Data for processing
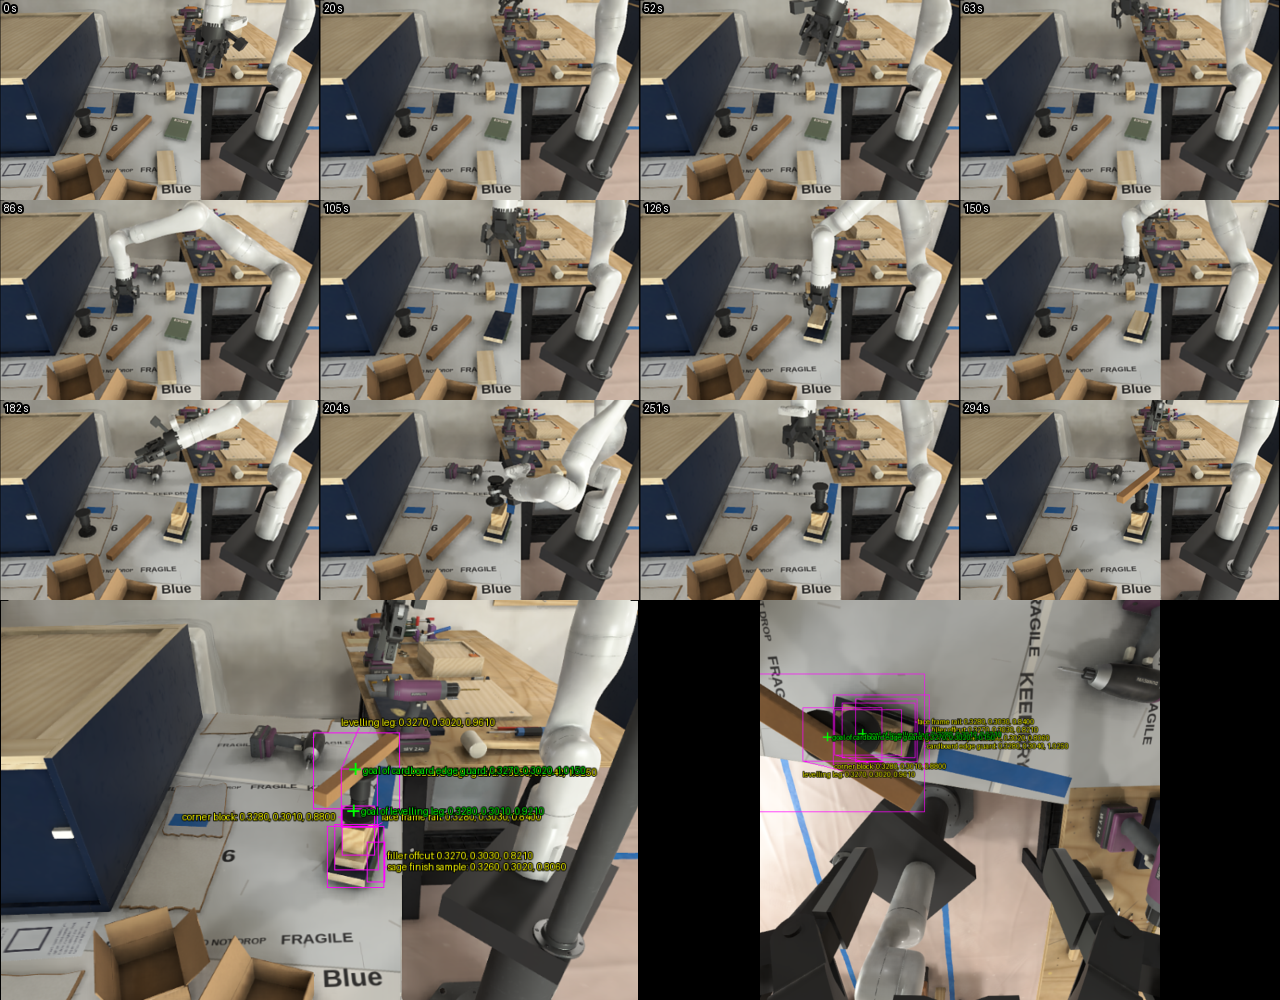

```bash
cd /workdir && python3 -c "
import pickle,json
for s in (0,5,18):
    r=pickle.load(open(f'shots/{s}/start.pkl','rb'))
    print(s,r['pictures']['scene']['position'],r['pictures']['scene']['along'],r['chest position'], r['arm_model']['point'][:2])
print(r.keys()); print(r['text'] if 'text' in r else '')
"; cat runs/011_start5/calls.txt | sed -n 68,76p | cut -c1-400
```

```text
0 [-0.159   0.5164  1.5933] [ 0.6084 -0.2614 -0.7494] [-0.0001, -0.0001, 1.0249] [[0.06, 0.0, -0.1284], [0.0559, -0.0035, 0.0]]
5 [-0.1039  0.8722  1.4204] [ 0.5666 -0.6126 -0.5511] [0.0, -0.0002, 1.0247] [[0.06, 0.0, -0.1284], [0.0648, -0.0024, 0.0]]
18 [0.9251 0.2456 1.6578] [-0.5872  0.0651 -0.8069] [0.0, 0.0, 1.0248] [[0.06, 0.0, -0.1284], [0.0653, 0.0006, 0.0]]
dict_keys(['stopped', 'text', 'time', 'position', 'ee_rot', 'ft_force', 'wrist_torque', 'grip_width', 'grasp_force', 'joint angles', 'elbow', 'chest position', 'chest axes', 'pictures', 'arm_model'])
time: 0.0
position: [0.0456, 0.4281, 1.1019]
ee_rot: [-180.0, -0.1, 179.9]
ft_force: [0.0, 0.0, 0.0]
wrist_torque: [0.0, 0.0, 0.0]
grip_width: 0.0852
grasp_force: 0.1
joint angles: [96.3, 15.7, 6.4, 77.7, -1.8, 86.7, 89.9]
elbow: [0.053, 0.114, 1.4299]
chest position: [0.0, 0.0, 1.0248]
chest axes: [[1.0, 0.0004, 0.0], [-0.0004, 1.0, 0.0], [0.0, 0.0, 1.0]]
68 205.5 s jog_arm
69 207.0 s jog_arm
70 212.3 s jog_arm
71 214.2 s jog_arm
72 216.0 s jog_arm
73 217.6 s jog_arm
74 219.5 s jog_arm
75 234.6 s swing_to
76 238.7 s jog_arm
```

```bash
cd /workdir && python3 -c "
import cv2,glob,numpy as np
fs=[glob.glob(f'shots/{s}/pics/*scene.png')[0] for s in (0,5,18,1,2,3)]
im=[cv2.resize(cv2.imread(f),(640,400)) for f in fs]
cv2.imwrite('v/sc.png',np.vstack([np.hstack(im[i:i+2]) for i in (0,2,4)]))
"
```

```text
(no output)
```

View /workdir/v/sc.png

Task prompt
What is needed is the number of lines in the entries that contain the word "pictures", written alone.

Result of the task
2